The context is 2016. F3 release is closer to Morrowind than to a current time. From the distance Morrowind looks ambitious, cute and flawed.

In other cases you use words like "believable" or "realistic" and vague descriptions like better RPG mechanics. Gothic world was more consistent, I grant you that, and in this regard Gothic was the most believable world till probably Fallout NV or Risen. Art direction is subjective, I prefer Fallout world.

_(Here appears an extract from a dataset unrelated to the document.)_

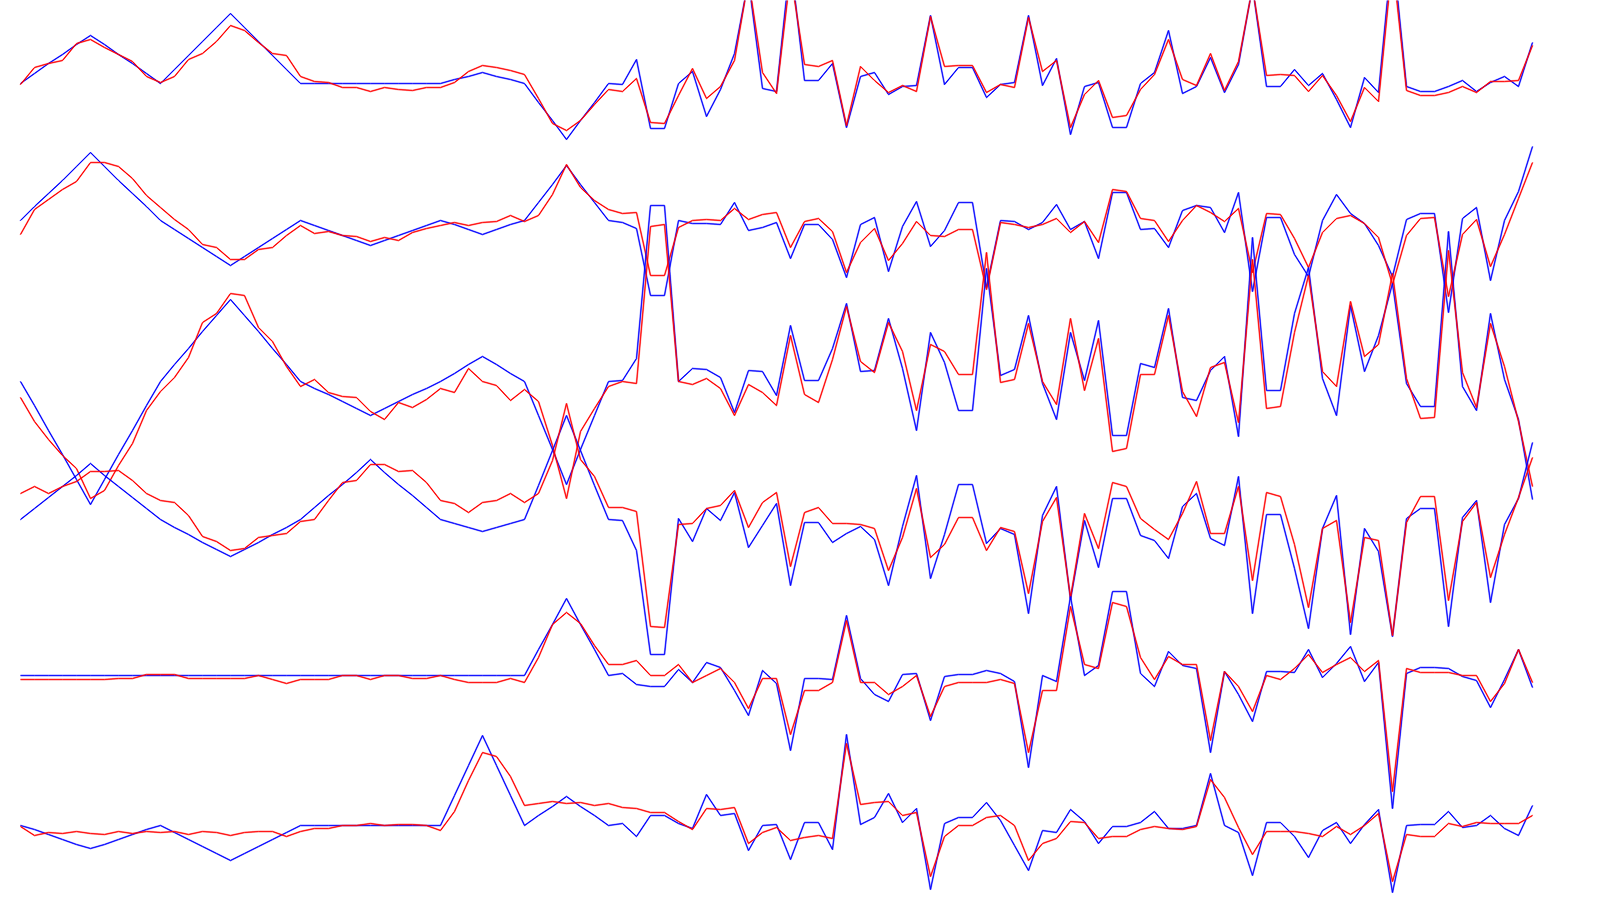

The real thing you like more in Gothic and Morrowind compared to Fallout 3 are RPG system. That I can not understand. Gothic system worked just as well as F3 but was much more primitive with less choices and I can't see how can anyone deny it. Morrowind system was more complex but it didn't work at all, starting with irritating infamous "dice roll says you miss" system - and I certainly remember it was as irritating in the release day as it is today - and ending with complete imbalance of the system, false choices for player and obvious exploits. F3 is also not good in this regard, but it wasn't broken to this extent.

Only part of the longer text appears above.